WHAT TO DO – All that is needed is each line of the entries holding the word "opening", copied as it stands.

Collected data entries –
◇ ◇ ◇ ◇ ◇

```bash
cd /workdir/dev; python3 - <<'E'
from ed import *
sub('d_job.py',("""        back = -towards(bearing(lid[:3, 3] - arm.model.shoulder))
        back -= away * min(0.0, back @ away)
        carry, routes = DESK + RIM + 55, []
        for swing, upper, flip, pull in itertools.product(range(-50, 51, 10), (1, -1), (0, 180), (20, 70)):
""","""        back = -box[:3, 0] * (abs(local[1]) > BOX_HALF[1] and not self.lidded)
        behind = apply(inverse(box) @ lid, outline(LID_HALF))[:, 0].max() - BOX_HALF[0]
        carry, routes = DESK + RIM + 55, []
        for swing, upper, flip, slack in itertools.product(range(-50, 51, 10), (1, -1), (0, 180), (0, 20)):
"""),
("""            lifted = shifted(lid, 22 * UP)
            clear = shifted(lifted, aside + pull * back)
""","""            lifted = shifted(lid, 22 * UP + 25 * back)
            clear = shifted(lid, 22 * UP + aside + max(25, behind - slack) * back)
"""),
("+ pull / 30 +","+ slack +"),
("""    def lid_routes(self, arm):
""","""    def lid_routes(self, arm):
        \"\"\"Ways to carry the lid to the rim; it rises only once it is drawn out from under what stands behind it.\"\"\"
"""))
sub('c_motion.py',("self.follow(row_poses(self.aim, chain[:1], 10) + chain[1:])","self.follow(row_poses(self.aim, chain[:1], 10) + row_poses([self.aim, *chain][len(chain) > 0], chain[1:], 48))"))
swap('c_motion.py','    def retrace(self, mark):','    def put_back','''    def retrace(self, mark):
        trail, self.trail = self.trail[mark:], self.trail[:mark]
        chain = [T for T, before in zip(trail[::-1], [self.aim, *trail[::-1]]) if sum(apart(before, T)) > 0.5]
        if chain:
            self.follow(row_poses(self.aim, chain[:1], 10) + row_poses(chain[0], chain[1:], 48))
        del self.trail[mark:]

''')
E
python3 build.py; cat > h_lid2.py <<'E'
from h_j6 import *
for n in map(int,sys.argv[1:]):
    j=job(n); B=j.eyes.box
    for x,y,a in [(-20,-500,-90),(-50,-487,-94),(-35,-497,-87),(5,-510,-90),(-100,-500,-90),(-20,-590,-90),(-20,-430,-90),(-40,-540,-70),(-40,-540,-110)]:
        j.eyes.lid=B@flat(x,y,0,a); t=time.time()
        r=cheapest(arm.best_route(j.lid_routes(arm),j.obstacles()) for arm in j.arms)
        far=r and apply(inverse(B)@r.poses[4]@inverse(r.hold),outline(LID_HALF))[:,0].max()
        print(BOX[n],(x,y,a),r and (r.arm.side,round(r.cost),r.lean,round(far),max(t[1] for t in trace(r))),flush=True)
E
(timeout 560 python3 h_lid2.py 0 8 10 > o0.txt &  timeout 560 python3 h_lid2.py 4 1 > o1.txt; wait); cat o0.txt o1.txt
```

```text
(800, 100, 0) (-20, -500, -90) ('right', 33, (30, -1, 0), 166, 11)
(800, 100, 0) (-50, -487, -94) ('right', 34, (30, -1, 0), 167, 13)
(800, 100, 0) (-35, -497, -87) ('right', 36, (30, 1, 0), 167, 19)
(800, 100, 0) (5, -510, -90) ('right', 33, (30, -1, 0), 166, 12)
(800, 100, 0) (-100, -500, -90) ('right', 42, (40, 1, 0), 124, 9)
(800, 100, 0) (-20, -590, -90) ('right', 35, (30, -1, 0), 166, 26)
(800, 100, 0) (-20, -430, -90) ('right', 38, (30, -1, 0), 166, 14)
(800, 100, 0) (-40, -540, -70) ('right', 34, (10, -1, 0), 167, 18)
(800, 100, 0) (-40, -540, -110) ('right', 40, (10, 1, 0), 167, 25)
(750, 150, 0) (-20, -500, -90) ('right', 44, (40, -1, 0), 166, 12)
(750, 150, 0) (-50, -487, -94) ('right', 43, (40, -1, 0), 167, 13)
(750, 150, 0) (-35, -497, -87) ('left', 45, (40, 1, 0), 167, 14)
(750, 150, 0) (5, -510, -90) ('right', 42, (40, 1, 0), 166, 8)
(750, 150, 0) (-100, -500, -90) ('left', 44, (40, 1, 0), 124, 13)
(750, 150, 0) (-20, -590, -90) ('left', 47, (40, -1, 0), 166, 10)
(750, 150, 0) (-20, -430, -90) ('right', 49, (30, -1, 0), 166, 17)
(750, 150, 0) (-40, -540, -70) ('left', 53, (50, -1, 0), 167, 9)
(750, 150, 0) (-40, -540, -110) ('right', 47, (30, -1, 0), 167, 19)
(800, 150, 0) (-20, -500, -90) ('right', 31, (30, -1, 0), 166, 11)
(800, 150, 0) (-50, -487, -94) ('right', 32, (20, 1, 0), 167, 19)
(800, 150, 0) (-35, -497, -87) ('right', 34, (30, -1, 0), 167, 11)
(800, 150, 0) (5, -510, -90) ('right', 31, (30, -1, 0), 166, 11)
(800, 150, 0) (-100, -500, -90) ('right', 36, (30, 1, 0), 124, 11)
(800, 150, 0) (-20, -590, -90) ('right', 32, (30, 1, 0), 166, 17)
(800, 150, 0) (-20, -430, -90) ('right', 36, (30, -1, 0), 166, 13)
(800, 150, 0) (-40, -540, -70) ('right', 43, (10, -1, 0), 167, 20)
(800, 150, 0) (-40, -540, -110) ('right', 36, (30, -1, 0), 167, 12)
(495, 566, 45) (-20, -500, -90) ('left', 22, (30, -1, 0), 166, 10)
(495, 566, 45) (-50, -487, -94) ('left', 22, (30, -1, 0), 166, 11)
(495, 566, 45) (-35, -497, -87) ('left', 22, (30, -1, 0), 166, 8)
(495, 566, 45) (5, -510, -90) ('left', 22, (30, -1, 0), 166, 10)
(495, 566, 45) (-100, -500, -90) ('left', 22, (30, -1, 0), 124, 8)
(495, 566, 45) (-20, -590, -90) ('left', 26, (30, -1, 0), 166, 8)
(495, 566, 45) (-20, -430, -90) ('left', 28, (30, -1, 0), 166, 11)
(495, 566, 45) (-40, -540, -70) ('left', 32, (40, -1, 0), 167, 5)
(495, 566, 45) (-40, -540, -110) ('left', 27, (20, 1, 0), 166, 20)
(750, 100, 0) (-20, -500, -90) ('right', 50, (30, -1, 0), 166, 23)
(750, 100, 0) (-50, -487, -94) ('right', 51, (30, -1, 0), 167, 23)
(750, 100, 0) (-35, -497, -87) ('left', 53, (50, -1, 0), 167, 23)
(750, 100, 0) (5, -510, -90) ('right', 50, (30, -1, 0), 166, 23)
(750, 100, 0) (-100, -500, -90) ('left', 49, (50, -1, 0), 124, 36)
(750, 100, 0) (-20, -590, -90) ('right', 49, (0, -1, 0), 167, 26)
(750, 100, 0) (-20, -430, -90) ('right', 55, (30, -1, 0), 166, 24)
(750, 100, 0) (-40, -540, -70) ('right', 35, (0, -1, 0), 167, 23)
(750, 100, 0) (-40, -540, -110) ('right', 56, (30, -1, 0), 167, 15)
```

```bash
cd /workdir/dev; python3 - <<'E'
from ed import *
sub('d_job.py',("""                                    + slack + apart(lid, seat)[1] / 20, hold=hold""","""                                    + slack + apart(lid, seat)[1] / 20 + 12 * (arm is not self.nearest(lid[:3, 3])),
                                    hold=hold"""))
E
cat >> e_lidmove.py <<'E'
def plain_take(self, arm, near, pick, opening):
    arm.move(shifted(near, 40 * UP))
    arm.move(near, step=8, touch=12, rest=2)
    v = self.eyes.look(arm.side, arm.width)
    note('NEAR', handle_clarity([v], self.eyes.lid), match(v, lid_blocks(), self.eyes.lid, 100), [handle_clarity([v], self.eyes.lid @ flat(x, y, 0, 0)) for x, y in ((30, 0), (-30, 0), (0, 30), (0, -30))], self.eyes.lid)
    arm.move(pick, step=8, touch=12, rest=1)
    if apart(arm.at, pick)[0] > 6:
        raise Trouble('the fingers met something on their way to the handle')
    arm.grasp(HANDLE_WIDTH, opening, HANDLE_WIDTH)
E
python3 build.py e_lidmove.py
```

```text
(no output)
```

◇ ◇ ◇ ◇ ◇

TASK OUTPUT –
def plain_take(self, arm, near, pick, opening):
    arm.grasp(HANDLE_WIDTH, opening, HANDLE_WIDTH)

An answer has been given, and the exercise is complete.